Now picked up Dan Davies' Lying for Money: How Legendary Frauds Reveal the Workings of our World. I don't know why I wanted to pick up another *money* book after Crashed but the manner here is much more relaxed but still highly knowledgable about his sphere and also enjoyable and in the footnotes enjoyable digressive - similar in many respects to his twitter presence.

Also Otaku: Japan's Database Animals by Hiroki Azuma, an application of theory to the social phenomenon of anime and manga fandom. I don't really give two hoots about anime and manga, other than having seen Tetsuo and bits of Akira. But the theoretical treatment of something of a patient zero for extremely online fandom and digital consumption generally is of great interest and I hear good things about it. So far it's good.

Also as posted on the writers diaries/notebooks thread, the Journals of Gerard Manley Hopkins.

Fizzles, Saturday, 16 March 2019 12:20 (five years ago) link

er lol that should read 'other than having seen Akira and bits of Neon Genesis Evangelion.

Fizzles, Saturday, 16 March 2019 12:21 (five years ago) link

The Big MIdweek Steve Hanley's memoir of his time in the Fall.
I've been meaning to read this for a couple of years. Then was in the local 2nd hand/remainder book shop when i was waiting for an event to start. So was sitting in the art section looking through some boolks and saw this sitting on a shelf in the to be shelved section. So got it pt aside, picked it up Wednesday. Now got several chapters in. THink he's just got back from touring the US for the 2nd time and his brother who was too young to get intyo clubs on the tour has replaced Karl Burns in the band again.
Very interesting.

Drinking Molotov Cocktails With Gandhi Mark Boyle
political tract about deep unfairness and violence underlying society. Quite interesting.

Stevolende, Saturday, 16 March 2019 13:24 (five years ago) link

i have to say, i found the big midweek surprisingly irritating. i say that, because shanley was something of a hero growing up (i walked in behind him and craigness at my first fall gig and was *very* excited, daft sod). there's a sort of interest in hanley's band v smith thing, but i have to say, again surprisingly, i regularly came out on the side of smith. the beard growing thing is laughable and smith finds it rightly so. and the hanley's tacit sometimes explicit belief that the band did the good stuff and smith messed around with it (a dynamic that ultimately destroyed that spine of the group) hides a lot of potentially interesting insight around the small fraction of creative difference that is sometimes the most important.

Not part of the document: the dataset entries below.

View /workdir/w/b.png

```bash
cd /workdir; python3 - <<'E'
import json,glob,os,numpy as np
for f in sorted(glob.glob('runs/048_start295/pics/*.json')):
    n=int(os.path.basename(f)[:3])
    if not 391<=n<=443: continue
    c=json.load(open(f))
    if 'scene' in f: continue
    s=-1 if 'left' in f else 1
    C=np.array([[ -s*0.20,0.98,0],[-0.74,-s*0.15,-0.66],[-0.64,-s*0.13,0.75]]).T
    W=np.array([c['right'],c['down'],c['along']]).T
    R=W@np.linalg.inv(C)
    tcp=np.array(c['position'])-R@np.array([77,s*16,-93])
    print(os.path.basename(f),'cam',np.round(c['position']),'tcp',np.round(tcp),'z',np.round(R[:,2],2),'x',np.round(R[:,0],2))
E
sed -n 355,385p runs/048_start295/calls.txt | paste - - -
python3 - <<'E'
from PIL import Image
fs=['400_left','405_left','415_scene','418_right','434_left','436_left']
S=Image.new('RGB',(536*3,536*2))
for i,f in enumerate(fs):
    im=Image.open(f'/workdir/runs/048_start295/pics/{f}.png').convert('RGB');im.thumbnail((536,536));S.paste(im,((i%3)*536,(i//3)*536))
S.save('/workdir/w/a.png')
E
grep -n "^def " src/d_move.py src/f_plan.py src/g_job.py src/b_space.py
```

i think there's one bit where he basically says 'smith used to have one on one sessions with us at his house where we worked on tracks' - he's referring to one scanlon had, and you're made glancingly aware of one of the channels of genius into the music, but that's pretty much the only time.

all that said, it's pretty much indispensable even if, shameless name-dropping here i'm afraid, brix did tell me at a bus stop in north london that hanley had had to cut a load of the more interesting stuff out.

Fizzles, Saturday, 16 March 2019 14:27 (five years ago) link

xpost, sorry about that last post, meant for another board---but you might like those Henry Adams novels, Aimless!

dow, Saturday, 16 March 2019 19:26 (five years ago) link

Library of America has them in a sleek volume with Mont St. Michel and Chartres and something else I didn't read.

dow, Saturday, 16 March 2019 19:29 (five years ago) link

Reading Dick's Skull. More a short story. So it'll be finished tomorrow.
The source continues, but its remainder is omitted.